ORIGINAL: carlosponti
i dont disagree with you about the blame game either. I am just trying to say that small software companies are in the same boat as big software companies in stating that there isnt enough interest when there most certainly is interest.
They're not really in the same boat though. A big company like Adobe could probably afford to assign a team of people to port Photoshop to Linux, try to market it, discover that it's not profitable at this time, and just swallow the loss and carry on with their business. Or they could even keep supporting it at a loss for a few years until Linux usage picks up enough that it actually becomes profitable. A small business on the other hand could very easily bankrupt themselves if they did the same thing and it didn't turn out to be profitable in the short term. So I think if you're looking for companies to pressure into getting the Linux ball rolling, it makes more sense to focus on bigger companies that can afford to experiment more.
i stopped using my real flight G2 because i dropped dual booting and started using Ubuntu exclusively. and it wont work with wine either because of the crappy inter-controller or what ever that thing is called. it runs but doesnt detect the usb controller that comes with the software.
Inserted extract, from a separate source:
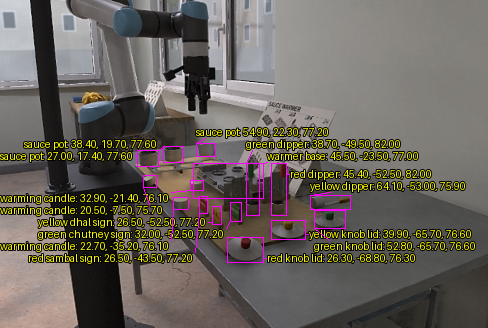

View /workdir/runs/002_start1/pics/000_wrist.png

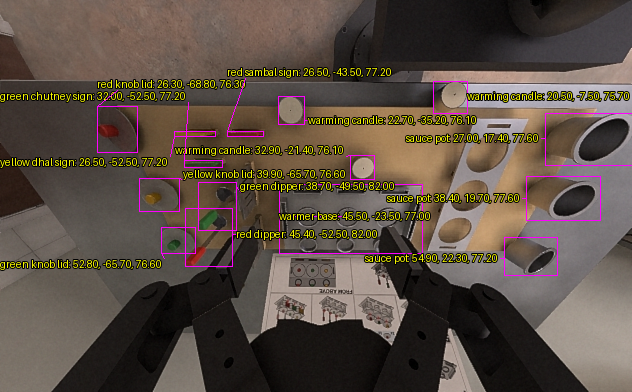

Have you tried Crossover from codeweavers.com? It's a commercial version of Wine which works a lot better. They've made it mostly painless to install Windows apps, and greatly improved USB and graphics support. I use it to run MS Office under Linux, and believe it or not, MS Word actually starts up faster than the native Linux version of OpenOffice Writer. I know they've also done work to make USB support better, so it might allow you use if it otherwise runs. codeweavers has a fully functional demo.